The Herald has a headline “Quarter of psychosis cases linked to ‘skunk’ cannabis”, saying
People who smoke super-strength cannabis are three times more likely to develop psychosis than people who have never tried the drug – and five times more likely if they smoke it every day.
The relative risks are surprisingly large, but could be true; the “quarter” attributable fraction needs to be qualified substantially. As the abstract of the research paper (PDF) says, in the convenient ‘Interpretation’ section
Interpretation The ready availability of high potency cannabis in south London might have resulted in a greater proportion of first onset psychosis cases being attributed to cannabis use than in previous studies
Let’s unpack that a little. The basic theory is that some modern cannabis is very high in THC and low in cannabidiol, and that this is more dangerous than more traditional pot. That is, the ‘skunk’ cannabis has a less extreme version of the same problem as the synthetic imitations now banned in NZ.
The study compared people admitted as inpatients in a particular area of London (analogous to our DHBs) to people recruited by internet and train advertisements, and leaflets (which, of course, didn’t mention that the study was about cannabis). The control people weren’t all that well matched to the psychosis cases, but it wasn’t too bad.

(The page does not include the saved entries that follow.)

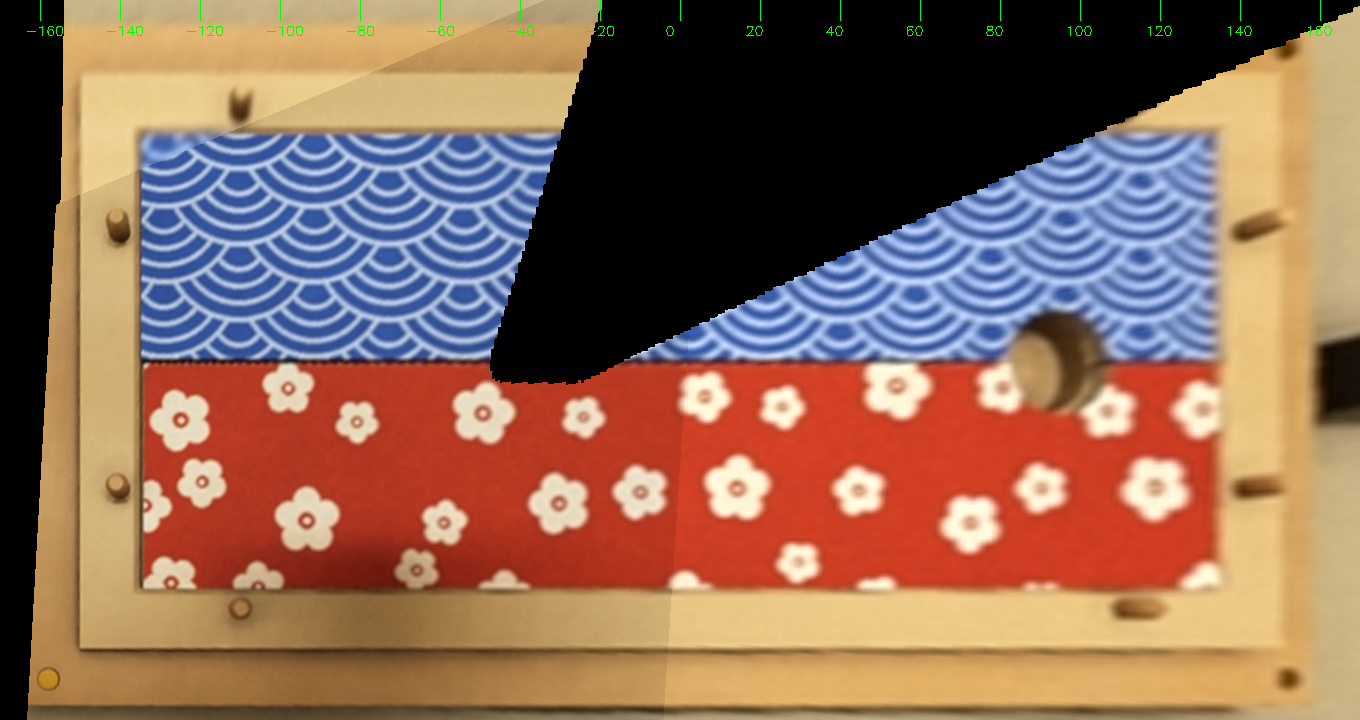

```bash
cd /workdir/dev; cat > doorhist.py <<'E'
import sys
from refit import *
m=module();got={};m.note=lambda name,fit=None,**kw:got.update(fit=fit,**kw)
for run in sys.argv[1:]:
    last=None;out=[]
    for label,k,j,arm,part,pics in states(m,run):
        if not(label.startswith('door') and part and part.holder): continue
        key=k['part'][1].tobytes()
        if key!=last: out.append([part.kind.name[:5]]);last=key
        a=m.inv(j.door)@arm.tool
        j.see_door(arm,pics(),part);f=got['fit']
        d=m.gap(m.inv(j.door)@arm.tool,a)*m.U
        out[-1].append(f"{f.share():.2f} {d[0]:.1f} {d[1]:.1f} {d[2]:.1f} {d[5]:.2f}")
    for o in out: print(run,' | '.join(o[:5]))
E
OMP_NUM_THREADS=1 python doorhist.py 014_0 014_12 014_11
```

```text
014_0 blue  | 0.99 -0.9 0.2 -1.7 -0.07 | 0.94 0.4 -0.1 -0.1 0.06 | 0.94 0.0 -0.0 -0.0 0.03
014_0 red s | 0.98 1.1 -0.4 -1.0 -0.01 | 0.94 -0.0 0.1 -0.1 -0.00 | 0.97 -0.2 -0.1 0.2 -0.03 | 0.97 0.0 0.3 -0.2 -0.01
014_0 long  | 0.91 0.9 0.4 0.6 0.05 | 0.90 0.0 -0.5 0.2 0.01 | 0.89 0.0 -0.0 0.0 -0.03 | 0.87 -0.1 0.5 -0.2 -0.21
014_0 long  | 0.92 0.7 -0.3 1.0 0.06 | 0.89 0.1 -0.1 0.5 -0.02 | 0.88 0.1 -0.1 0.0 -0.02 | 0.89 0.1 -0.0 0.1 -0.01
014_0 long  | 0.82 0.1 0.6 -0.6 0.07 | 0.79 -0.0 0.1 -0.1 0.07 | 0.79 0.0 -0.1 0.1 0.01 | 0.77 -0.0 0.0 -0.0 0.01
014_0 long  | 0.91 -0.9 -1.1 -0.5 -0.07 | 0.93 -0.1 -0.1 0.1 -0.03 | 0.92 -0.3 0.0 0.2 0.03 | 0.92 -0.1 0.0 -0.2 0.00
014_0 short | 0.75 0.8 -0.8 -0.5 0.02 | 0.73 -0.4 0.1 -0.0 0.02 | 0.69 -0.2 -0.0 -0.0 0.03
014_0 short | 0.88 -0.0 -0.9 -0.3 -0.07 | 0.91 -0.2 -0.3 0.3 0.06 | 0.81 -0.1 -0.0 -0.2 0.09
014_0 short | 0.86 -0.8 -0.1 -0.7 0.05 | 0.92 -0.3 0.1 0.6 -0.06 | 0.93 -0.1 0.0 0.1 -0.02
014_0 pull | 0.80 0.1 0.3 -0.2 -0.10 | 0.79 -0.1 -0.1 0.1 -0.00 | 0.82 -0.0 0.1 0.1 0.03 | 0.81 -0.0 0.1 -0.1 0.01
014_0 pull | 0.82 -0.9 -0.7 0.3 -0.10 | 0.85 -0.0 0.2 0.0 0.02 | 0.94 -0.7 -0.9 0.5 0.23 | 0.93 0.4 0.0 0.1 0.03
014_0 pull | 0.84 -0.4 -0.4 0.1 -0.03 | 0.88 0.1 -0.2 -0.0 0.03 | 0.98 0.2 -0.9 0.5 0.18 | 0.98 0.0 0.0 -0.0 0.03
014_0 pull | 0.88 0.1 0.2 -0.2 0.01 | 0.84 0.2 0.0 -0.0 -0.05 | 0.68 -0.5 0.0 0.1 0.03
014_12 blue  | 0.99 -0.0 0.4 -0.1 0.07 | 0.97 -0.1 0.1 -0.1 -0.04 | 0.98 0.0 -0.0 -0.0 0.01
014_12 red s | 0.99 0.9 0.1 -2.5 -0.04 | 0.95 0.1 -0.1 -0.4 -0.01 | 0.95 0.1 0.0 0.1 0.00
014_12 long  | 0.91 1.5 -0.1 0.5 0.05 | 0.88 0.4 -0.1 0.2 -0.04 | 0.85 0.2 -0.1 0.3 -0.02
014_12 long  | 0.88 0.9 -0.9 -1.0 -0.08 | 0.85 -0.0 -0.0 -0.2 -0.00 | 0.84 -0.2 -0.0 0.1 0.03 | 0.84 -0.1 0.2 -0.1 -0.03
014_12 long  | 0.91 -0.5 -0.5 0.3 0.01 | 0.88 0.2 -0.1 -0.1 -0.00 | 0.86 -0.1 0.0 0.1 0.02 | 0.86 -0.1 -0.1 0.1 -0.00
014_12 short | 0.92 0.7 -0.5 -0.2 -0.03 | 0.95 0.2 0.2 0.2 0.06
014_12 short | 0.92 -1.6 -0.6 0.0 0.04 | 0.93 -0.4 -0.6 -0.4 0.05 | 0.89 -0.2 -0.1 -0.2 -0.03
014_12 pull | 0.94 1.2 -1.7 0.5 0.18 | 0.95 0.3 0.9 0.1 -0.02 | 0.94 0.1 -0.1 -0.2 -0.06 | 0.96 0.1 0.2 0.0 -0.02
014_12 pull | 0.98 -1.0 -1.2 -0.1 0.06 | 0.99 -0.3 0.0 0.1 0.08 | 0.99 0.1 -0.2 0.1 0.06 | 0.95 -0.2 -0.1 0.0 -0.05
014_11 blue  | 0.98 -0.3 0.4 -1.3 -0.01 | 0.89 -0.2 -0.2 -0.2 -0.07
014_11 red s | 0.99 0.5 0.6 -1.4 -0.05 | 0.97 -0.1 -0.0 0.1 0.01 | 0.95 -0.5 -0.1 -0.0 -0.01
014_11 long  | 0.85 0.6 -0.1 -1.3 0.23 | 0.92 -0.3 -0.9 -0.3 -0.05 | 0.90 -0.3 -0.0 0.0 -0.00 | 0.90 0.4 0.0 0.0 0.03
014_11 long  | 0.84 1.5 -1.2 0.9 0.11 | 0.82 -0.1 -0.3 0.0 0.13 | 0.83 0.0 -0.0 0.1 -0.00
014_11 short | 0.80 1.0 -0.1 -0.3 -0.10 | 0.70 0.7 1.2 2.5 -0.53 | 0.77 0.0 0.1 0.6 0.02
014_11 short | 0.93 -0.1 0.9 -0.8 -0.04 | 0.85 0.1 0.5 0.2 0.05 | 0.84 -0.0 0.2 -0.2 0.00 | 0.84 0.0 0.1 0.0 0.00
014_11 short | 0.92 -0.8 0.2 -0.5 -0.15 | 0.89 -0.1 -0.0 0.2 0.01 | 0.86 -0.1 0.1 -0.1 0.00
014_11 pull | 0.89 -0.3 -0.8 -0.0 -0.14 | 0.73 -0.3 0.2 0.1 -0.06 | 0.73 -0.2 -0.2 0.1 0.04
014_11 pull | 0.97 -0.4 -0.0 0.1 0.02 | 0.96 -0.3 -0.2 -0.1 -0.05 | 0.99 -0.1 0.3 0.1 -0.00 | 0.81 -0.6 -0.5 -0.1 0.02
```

The psychosis cases were somewhat more likely to smoke cannabis, and much more likely to smoke the high-THC type. In fact, smoking of other cannabis wasn’t much different between cases and controls.
That’s where the relative risks of 3 and 5 come from. It’s still possible that these are due at least in part to some other factor; you can’t tell from just this sort of data. The atttributable fraction (a quarter of cases) comes from combining the relative risk with the proportion of the population who are exposed.
Suppose ‘skunk-type’ cannabis triples your risk, and 20% of people in the population use it, as was seen for controls in the sample. General UK data (eg) suggest the rate in non-users might be 5 cases per 10,000 people per year. So, in 100,000 people, 80,000 would be non-users and you’d expect 40 cases per year. The other 20,000 would be users, and you’d expect a background rate of 10 cases plus 20 extra cases caused by the cannabis. So, in the 100,000 people, you’d get 70 cases per year, 50 of which would have happened anyway and 20 due to cannabis. That’s not exactly the calculation the researchers did — they used a trick where they don’t need the background rate as long as it’s low, and I rounded more — but it’s basically the same. I get 28%; they got 24%.
The figures illustrate two things. First, the absolute risk increase is roughly 20 cases per 100,000 20,000 people per year. Second, the ‘quarter’ estimate is very sensitive to the proportion exposed. If 5% of people used ‘skunk-type’ cannabis, you can run the numbers again and you get 5 cases due to cannabis out of 55 in 100,000 people: only 9% of cases due to exposure.
Now we’re at the ‘interpretation’ quote from the research paper. In this South London area, 20% of people have used mostly the high-potency cannabis and 44% mostly have used other types, with 37% non-users. That’s a lot of pot. Even if the relative risks are correct, the population attributable proportion will be much lower for the UK as a whole (or for NZ as a whole).
Still, the research does tend to support the idea of regulated legalisation, the sort of thing that Mark Kleiman advocates, where limits on THC and/or higher taxes for higher concentrations can be used to push cannabis supply to lower-risk varieties.